International Operations. Our international operating expenses for the six months ended June 30, 2009, stated on a Mcfe basis, decreased 52% over the same period of 2008. The period to period change was primarily related to the following items:
• LOE per Mcfe decreased 29% while total LOE remained flat period over period.

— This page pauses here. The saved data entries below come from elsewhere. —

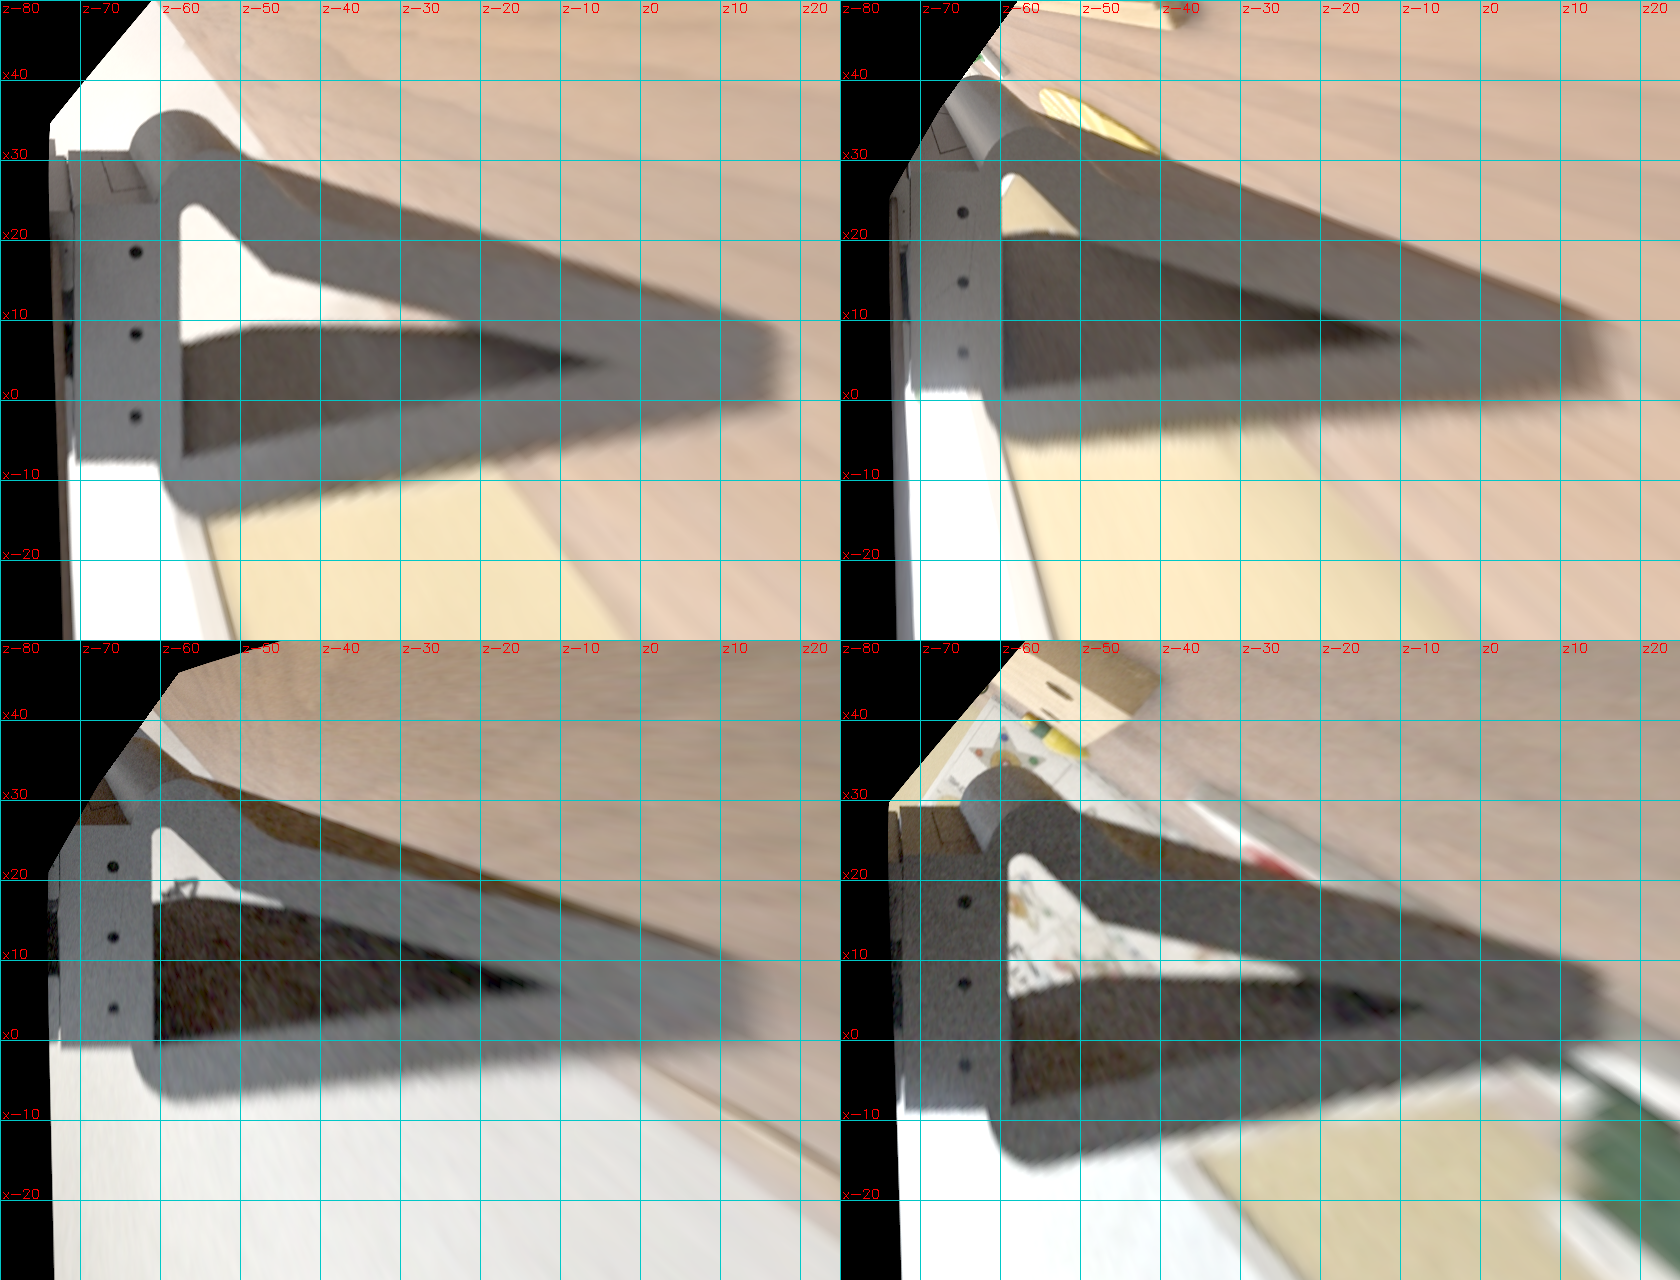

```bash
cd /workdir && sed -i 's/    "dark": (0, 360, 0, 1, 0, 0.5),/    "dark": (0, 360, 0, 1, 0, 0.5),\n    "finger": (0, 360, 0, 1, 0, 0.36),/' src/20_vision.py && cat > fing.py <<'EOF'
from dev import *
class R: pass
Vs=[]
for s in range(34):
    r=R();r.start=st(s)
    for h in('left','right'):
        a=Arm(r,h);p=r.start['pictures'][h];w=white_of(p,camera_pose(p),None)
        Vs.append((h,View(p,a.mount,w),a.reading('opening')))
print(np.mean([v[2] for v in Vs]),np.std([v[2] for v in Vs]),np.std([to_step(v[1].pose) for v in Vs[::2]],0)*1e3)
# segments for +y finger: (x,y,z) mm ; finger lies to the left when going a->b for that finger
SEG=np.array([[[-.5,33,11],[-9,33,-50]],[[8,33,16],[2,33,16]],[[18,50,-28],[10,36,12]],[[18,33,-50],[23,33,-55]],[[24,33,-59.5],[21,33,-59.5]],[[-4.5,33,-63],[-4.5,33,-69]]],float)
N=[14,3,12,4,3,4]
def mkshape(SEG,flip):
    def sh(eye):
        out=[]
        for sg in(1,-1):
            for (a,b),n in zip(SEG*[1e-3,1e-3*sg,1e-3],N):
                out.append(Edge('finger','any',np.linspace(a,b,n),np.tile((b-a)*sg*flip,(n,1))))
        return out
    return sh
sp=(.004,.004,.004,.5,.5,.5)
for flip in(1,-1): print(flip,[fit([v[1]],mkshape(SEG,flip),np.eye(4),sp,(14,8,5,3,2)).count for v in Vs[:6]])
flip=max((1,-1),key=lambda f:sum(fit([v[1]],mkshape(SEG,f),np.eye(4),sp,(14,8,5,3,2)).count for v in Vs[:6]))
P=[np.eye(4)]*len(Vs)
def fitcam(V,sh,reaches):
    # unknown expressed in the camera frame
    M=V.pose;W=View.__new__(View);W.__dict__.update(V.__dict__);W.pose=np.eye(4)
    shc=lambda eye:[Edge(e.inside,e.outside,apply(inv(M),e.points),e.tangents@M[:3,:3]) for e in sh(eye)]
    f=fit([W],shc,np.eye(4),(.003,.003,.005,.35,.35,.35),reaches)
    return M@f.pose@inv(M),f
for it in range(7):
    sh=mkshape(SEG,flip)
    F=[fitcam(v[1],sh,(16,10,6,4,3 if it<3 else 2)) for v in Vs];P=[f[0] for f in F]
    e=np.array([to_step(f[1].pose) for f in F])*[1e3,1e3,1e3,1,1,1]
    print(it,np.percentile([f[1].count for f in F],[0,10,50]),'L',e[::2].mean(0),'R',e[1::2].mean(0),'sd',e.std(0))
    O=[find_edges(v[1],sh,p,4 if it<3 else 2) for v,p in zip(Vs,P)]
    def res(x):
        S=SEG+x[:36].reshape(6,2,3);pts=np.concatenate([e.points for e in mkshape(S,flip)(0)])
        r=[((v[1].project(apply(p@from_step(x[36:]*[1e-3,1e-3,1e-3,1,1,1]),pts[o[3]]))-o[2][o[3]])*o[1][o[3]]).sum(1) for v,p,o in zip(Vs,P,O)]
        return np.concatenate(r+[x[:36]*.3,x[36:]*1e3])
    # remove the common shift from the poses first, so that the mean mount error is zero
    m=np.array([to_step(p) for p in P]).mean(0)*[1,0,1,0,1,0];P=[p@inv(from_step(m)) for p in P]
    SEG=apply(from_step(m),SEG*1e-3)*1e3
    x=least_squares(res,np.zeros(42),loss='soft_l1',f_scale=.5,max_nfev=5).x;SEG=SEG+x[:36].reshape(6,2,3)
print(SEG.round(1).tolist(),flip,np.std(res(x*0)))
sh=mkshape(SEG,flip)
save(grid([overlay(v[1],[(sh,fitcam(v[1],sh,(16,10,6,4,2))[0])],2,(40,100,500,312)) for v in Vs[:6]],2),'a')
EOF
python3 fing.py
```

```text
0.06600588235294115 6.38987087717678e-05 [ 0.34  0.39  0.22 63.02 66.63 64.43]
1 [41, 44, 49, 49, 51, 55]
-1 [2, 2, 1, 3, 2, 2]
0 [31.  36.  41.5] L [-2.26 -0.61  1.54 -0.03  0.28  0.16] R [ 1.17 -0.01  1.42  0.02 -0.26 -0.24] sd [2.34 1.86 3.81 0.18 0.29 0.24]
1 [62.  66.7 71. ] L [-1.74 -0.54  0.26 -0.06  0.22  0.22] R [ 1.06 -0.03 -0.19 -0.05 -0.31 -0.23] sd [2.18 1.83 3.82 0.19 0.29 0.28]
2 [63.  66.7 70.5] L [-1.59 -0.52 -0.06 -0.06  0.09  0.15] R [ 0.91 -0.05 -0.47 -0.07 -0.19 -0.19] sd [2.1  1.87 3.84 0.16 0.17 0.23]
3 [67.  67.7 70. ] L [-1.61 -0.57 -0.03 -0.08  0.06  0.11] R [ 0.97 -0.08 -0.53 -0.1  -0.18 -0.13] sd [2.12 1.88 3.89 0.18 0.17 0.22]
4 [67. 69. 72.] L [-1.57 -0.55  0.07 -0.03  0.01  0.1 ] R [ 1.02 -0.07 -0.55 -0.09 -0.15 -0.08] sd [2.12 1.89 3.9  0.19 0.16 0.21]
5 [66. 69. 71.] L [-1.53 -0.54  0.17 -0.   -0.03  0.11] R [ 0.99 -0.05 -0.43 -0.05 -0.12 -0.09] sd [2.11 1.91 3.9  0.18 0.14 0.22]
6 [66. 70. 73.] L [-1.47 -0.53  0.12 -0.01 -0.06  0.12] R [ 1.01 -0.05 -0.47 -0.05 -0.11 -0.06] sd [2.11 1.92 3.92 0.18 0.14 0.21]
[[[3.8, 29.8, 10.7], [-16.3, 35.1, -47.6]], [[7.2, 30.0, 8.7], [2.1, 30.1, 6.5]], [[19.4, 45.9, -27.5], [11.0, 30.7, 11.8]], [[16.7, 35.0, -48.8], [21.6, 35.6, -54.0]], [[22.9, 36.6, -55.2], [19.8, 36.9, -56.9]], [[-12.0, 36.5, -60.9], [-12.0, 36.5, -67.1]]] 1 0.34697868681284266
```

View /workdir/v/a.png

The decrease in LOE per Mcfe is primarily due to increased production volumes associated with the new field development on PM 323 in Malaysia and lower operating costs.
• Production and other taxes decreased significantly due to substantially lower oil prices during the first six months of 2009.
• The DD&A rate on an Mcfe basis decreased slightly while total DD&A expense increased 33% during the first six months of 2009 primarily due to the additional production volumes associated with the new field development on PM 323 in Malaysia.
• G&A expense per Mcfe decreased $0.06 primarily due to the 40% increase in total international production volumes period over period.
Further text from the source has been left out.